Recipe for a Global Citizen
Dan Rogers
A couple of weeks back, I was reminded of two things. First, why I do some of the “work” I do for CEF. (I use quotations because it’s hard to consider it work when you really like all the people you deal with all the time with CEF and our various partners). Second, I’m convinced that generations following mine will do more good and make more progress towards social justice than mine did. A tough admission for a Boomer as we often like to believe we are the last generation of change. The Summer of Love, draft resistance, Silent Spring and the beginning of the environmental movement, and all that. And yet here we are on the brink of climate disaster, we have political chaos in the US and elsewhere, to say nothing of the rampant violence and refugee crises’ that are washing over the world. I attended two events that focused my mind in the way I mentioned. The first was WE Day in Vancouver. CEF has funded a number of projects through WE (formerly Free the Children) with great results. We get invited to WE Day in Vancouver as a result, and get to exult with the thousands of young people excited to be part of a movement to change people’s lives in Canada and around the world. I admit I can only last 2 hours as the energy in the arena is overwhelming. But in that time, in a way I don’t recognize, I see that change can happen. That kids can be engaged to care about what happens to others. Here, and in other places. To understand that your neighbour is as much the person next door and down the street as it is the girl in Ethiopia who wants to go to school. It’s a highly successful model that looks like it has lots of legs, and good for them!

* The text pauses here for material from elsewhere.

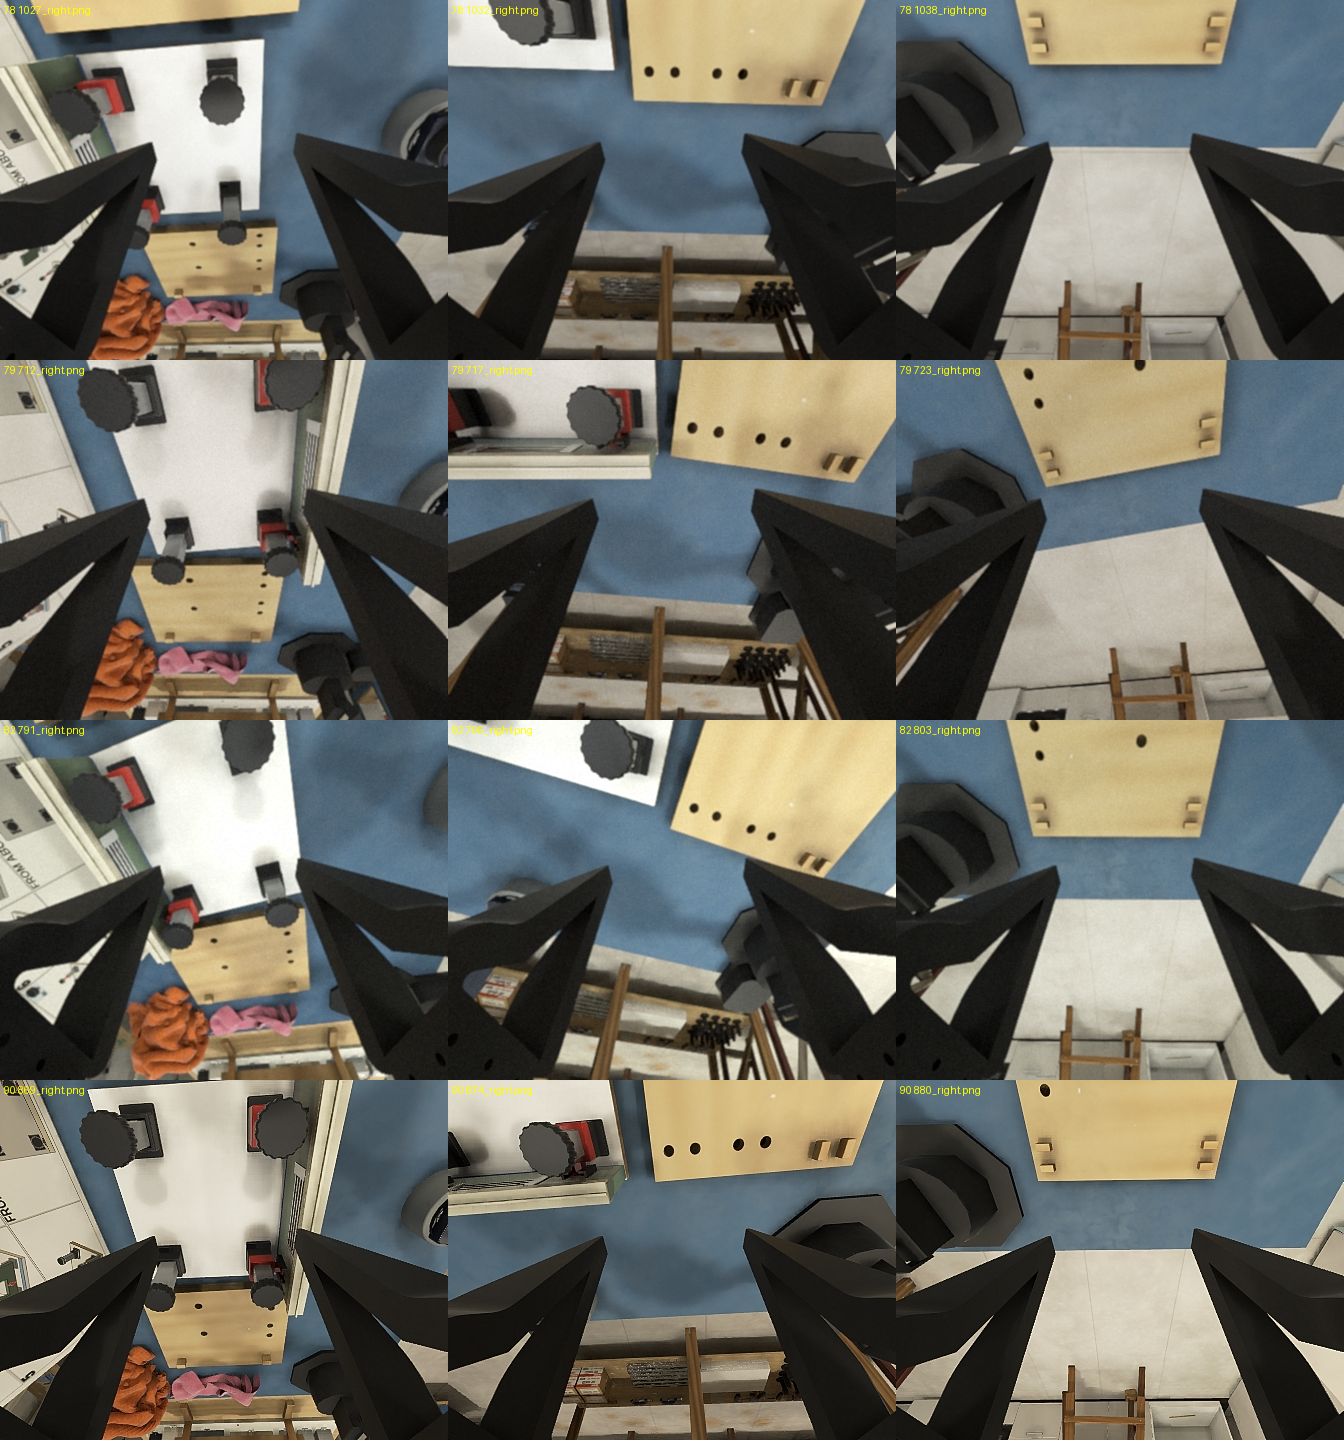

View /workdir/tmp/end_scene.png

The second event was interestingly even more reassuring. If you read our blog at all you will know about our great partner, KIDS, (Kids international Development Society) that does so much fantastic work in Cambodia. I love KIDS and like to attend their fundraising dinner in Nanaimo in the fall every year. KIDS has attracted lots of wonderful people to their cause, particularly in Nanaimo, but it is an eight year old girl who has stolen my heart and the show the last two years.
Sumalee is 8. She is of Thai/Canadian/British/Polynesian heritage and was born in Nanaimo and adopted by a wonderful couple there. She is marvelously dedicated to KIDS and to helping others, and can raise money like a slot machine. Sumalee spends her summers creating handmade Christmas cards (all the time playing Christmas carols in July!! And driving her folks nuts), which she then sells (hundreds of them) to help support programs for kids in Cambodia. She has a pen pal who she corresponds with. She has parties that raise money. And she has given the keynote talk at the KIDS function for the last two years. And brought the house down both years.
Imagine the 8-year-old, standing on a chair behind a lectern, giving a talk about her recipe for being a Global Citizen. I am assured by her mother that she has written this herself. She has the audience wrapt in a way I have only seen a few speakers do at a fundraiser. Paraphrasing her “recipe” is this:
A) understand what you are interested in seeing happen in the world: girls going to school, clean water, families able to support themselves. OK, got that?
B) what are you passionate about doing in the world? Singing? Art? Dancing? Hosting parties?
Whatever it is, take B and use it to support A. And voila. You are a Global Citizen. And imagine the 8-year-old making us laugh and sigh and then we give her a standing ovation.